The main goal of the contemplated reform is to promote an effective “third sector” and philanthropic instrument, by creating a form of corporation with a specific philanthropyaimed regulation regime, which will include enhanced accountability and corporate governance measures.
According to the legislation memorandum, “Public Benefit Foundations” are Public Benefit Companies (as defined in the Companies Law) with an exclusive purpose of granting endowments to other Public Benefit Companies or public associations (“amutut”). Being Public Benefit Companies, PBFs will enjoy the benefits (tax and others) afforded to Public Benefit Companies.

The legislation memorandum contemplates three classes of PBFs: (i) Family PBFs (which, amongst others, must have at least ILS 10,000,000 in pecuniary equity and may not accept donations from more than ten donors in total); (ii) Privately Managed PBFs (which, amongst others, must also have at least ILS 10,000,000 in pecuniary equity, may not accept donations of less than ILS 50,000 and may not accept donations from more than 20 donors during each fiscal year); and (iii) Publicly Managed PBFs (which, amongst others, must have at least ILS 5,000,000 in pecuniary equity and may not have a controlling stakeholder).
It is further contemplated that each class of PBFs will be subject to a different regulation regime, based on the nature of such class. Such regulation regime is expected to deal with, amongst others, receipt of donations; asset and expense management; transparency and accountability; corporate governance; external and internal supervision and permitted economic activity. A general description of some of such provisions is detailed below.
Donations in Kind. Donations that are granted in kind (i.e., not in cash) will have to be disposed of prior to the end of the second fiscal year from receipt thereof, subject to the board of director’s discretion to extend such period under certain circumstances.
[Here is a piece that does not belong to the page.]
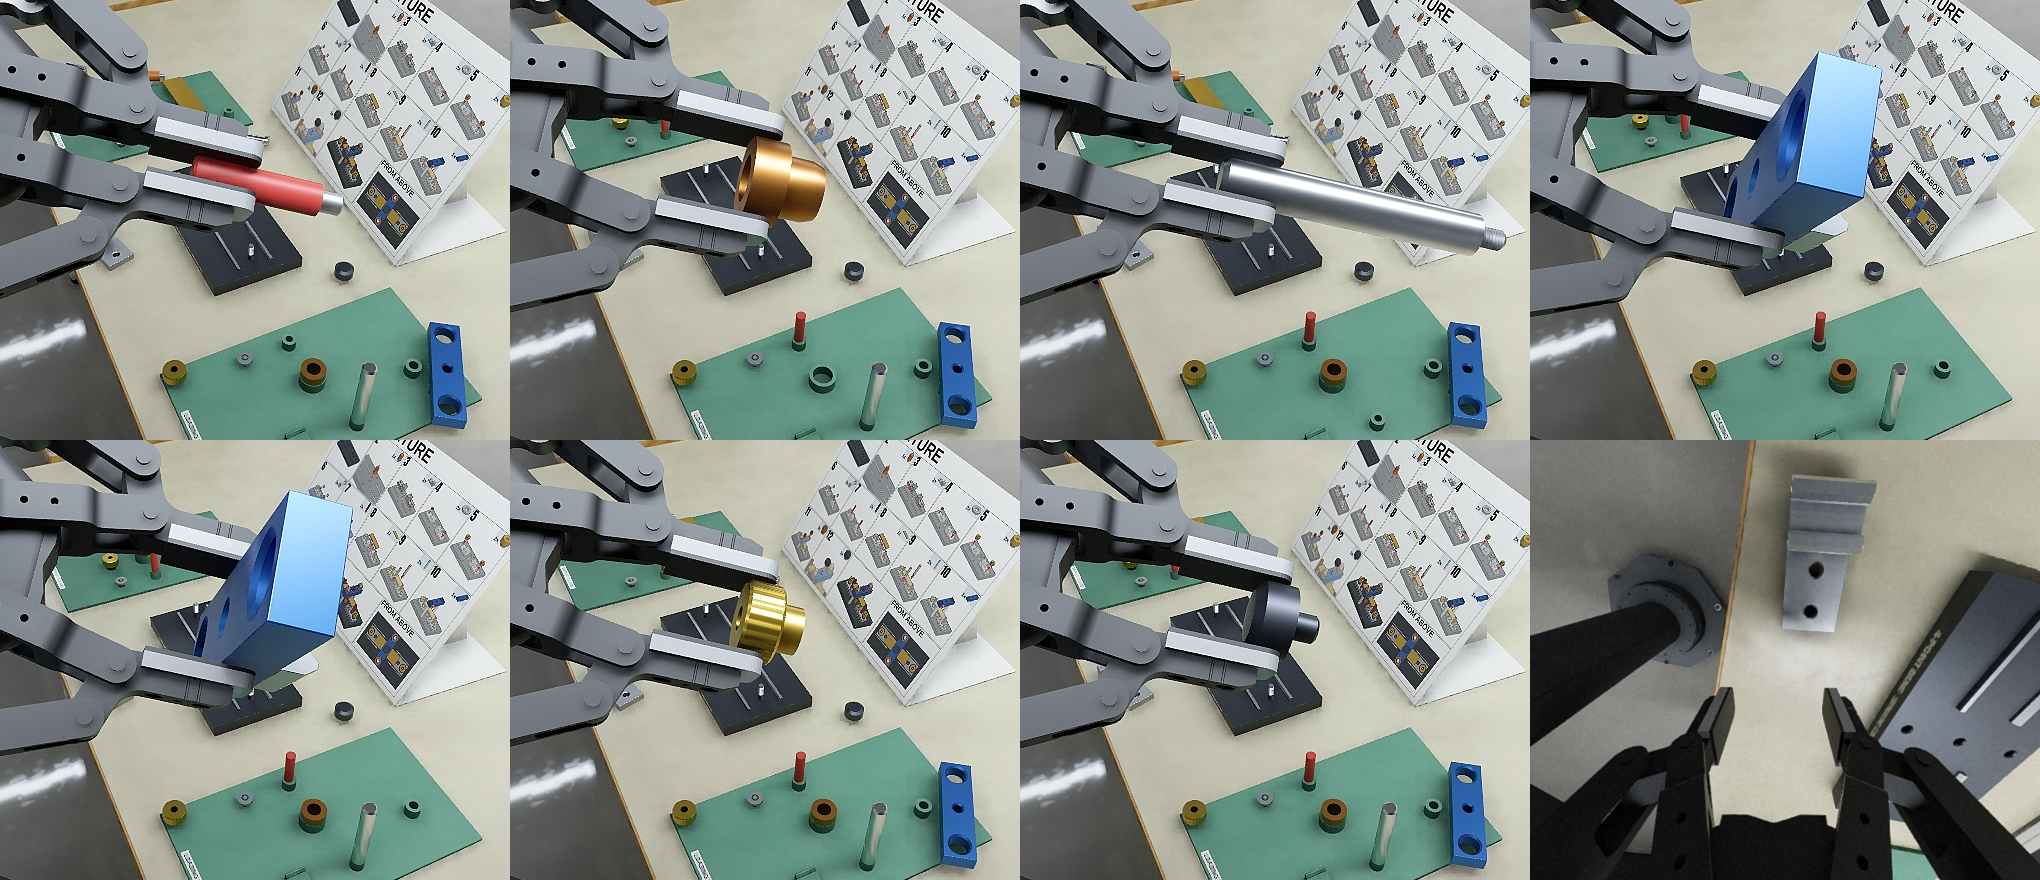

A PBF shall make distributions according to the provisions of its articles of association and the rules and criteria set by its board of directors from time to time (based on the advice and decisions of its distribution committee), provided that the amount of distributions during each year does not fall below the higher of (i) 5% of the value of the PBF’s assets at the end of the preceding fiscal year; (ii) double the PBF’s management expenses during the preceding fiscal year; and (iii) with respect to Family PBFs and Privately Managed PBFs, an amount of ILS 400,000 and with respect to Publicly Managed PBFs an amount of ILS 250,000. Grants to other PBFs do not count towards the aforementioned minimum distribution requirements. PBFs will be obligated to publicize, at least once a year, the criteria for distributions and the methods of applying for grants.
Beneficial Loans. Distributions may be exercised through granting of beneficial loans. “Bad debt” will be deemed a distribution for the purposes of the minimum distribution requirements. The Minister of Justice may promulgate regulations mandating beneficial loans, provided that such do not exceed 30% of the minimum distribution requirements

Investment of Surplus Amounts. Surplus amounts must be invested according to the provisions of regulations concerning trusts. If a PBF has surplus amounts exceeding ILS 30,000,000, it must appoint an investment committee, which shall have the authority to determine the methods of investment, subject to the aforementioned regulations concerning trusts.
Corporate Governance. At least two Independent Directors (as defined in the Companies Law) must be appointed to the board of directors of Privately Managed PBFs. The board of directors of Publicly Managed PBFs must be comprised of Independent Directors only. In addition, a PBF may incur management expenses that do not exceed the higher of 2% of (i) its pecuniary equity at the time of its designation as a PBF, and (ii) the value of its assets during the preceding fiscal year. PBFs will be obliged to appoint internal and external auditors, and Privately Managed PBFs and Publicly Managed PBFs must appoint audit committees.
Reporting Duties. PBFs will have reporting duties to the Registrar of Companies and the Registrar of Endowments, as well as obligations to post reports on the Internet. Reports filed by a Family PBF will be made public after redaction of names of donors (with certain exceptions).
Sanctions. The Registrar of Companies may impose monetary sanctions of PBFs that violate reporting duties or fail to comply with certain corporate governance provisions. The Registrar of Endowments may force an Officeholder in a Public Benefit Company to indemnify the company for certain fines if such Officeholder knew or should have known of the underlying violations.
Prior to becoming a legislation bill to be presented to the Israeli Parliament (the Knesset), the legislation memorandum is open to comments from the public until October 30, 2011.